Friday, March 13, 2015

Stories

Every time we visit Great-Grandma Carrie, I learn something new, hear a new story. I guess when you've lived 98 years, there are lots of stories to tell!

Today Grant and I went to visit her, and I was telling her about how our family has had to go to the doctor a lot in the last couple months. She said, "You know, used to be, we never went to the doctor. We rarely saw the doctor, but when we did, he rode a horse to our house!" Grant thought that was pretty funny.

Then she told me about the day my Grandpa Carl was born. She said that morning she got up on a horse and rode out to the fields and worked in the fields with Hayden (Papa) for a couple hours before she started not feeling well. She rode back to the house and prepared lunch for him, still not feeling well at all. She went to bed, and that night Papa rode his horse to fetch the doctor and brought him back to help Grandma have the baby.  She never saw the doctor the whole 9 months until delivery.

The world is such a different place now than it was then!

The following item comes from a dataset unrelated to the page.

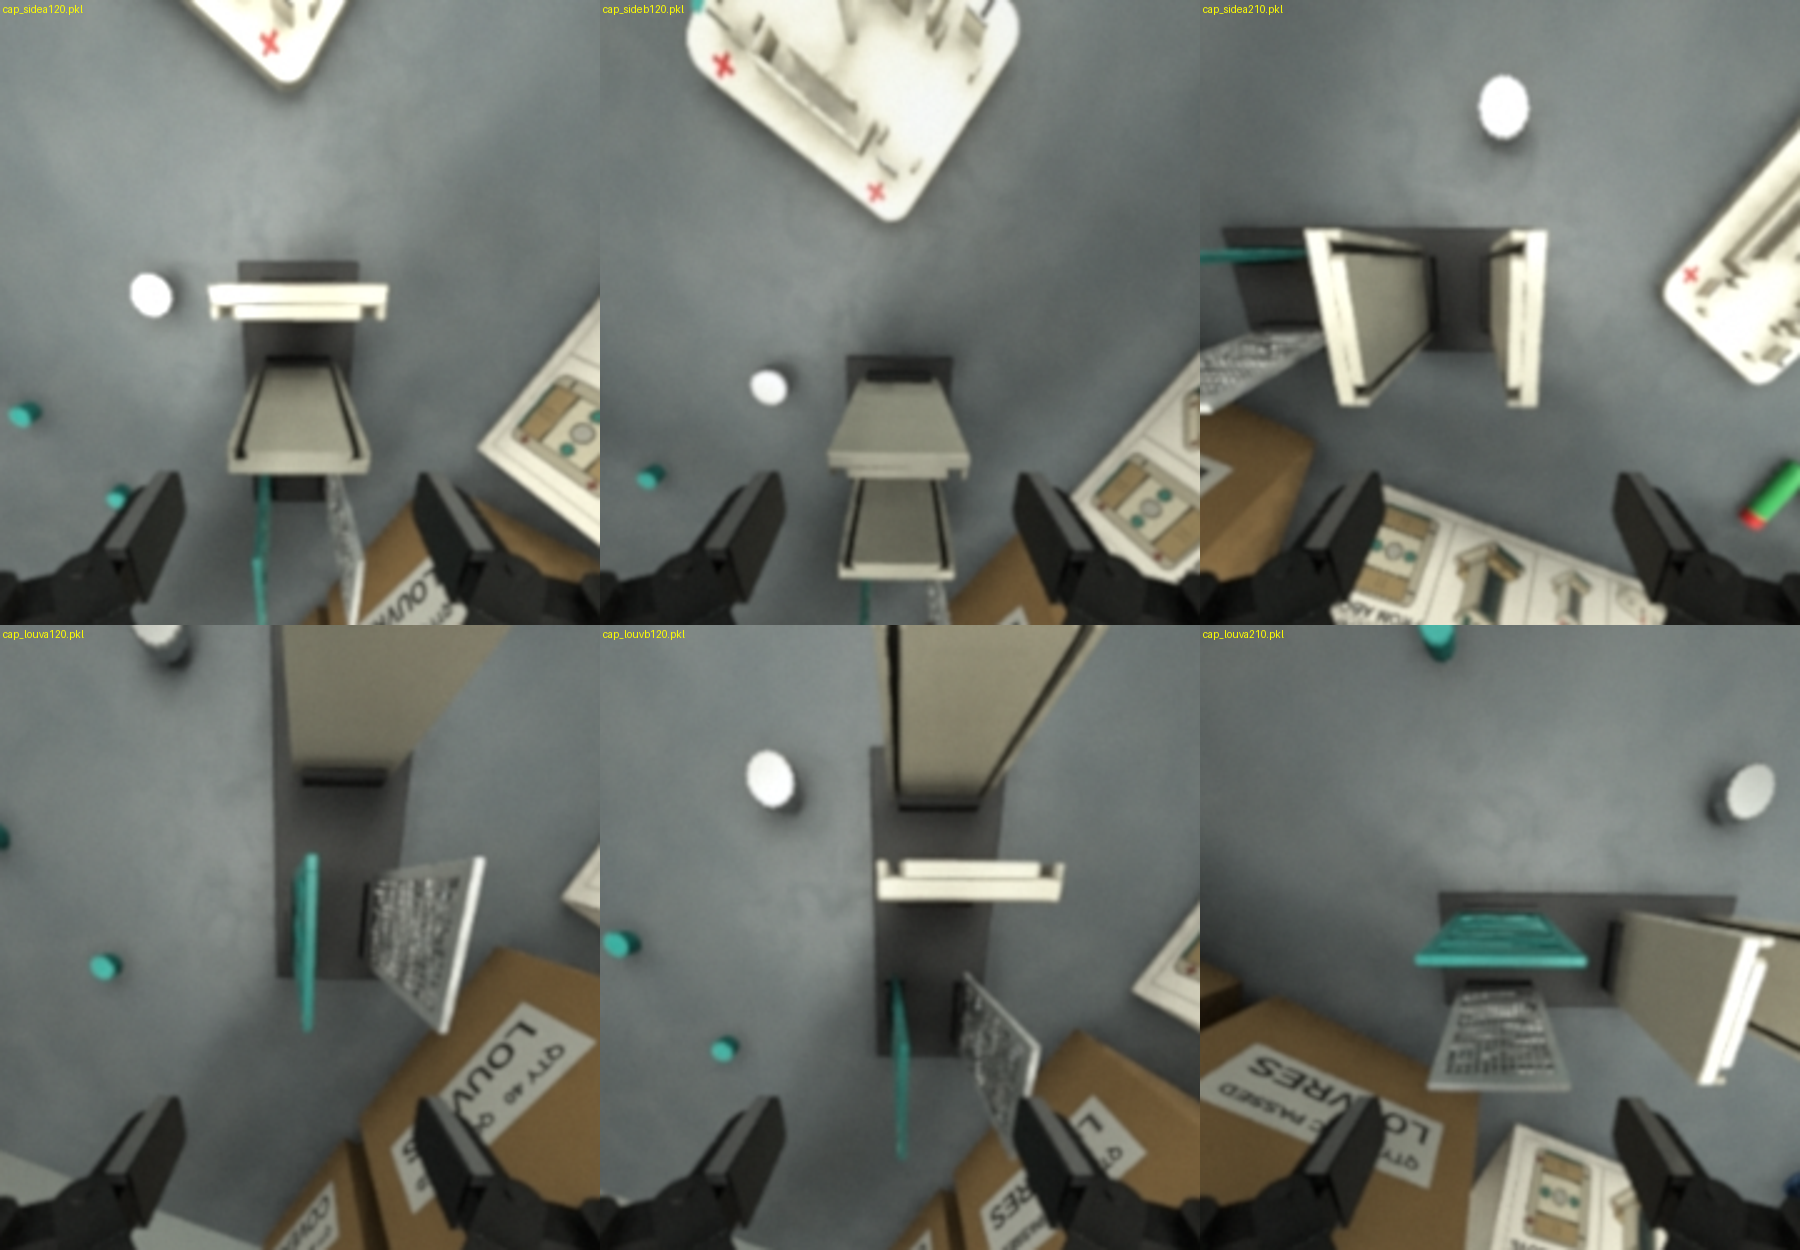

She's told us about picking beans in the field as a kid and getting sunburned over and over again (she was a red-head--no sunscreen back then). This last fall when we were telling her about the costumes the kids were going to wear for Halloween, she told us about how Papa scared her one time with a real-looking Hitler mask, scared her so bad she sat and cried and cried. He felt really bad about playing that trick on her, but it didn't stop him from scaring others with it. Another time when I telling her about the work holiday party Greg and I had gone to, she told me about the fancy dresses she used to wear to all the functions she and Papa went to when he was on the police force.  I've heard stories about when they lived in Hawaii and stories about when they lived in Eugene in the "big house up on the hill." I loved the story about how she got back from a wedding once and realized she couldn't reach to unzip her dress. No one else was home at the time, so she called the next door neighbors. The wife was passed out on the couch (too much partying), so the neighbor husband answered, and they met at the back door. He asked her how far down he should unzip it, and she said, "Just far enough that I can reach it!" :) I've heard stories of when Jeri was little, as well. I like those because Jeri and my mom are close in age, so I get to hear stories about my mom, too. When I told her about our kids taking swim lessons, she told me how Jeri was scared of swimming because of the mean swim teacher who made her crawl on the bottom of the pool and scraped up her knees.  I showed her a picture of Kari smiling with her new braces, and she told me about how Jeri cried when they took the braces off her teeth because she loved the braces so much.  The stories from Grandma's years working at the Emporium are always funny. I've heard about when Grandma's boys, my Grandpa Carl and Great-Uncle Gene, were school-age and in all kinds of sports and activities, and how Grandma would make fried chicken and pack dinners on those nights. No grabbing "fast food" in those days.

I love listening to her tell stories. I really need to write more of them down, so I can remember.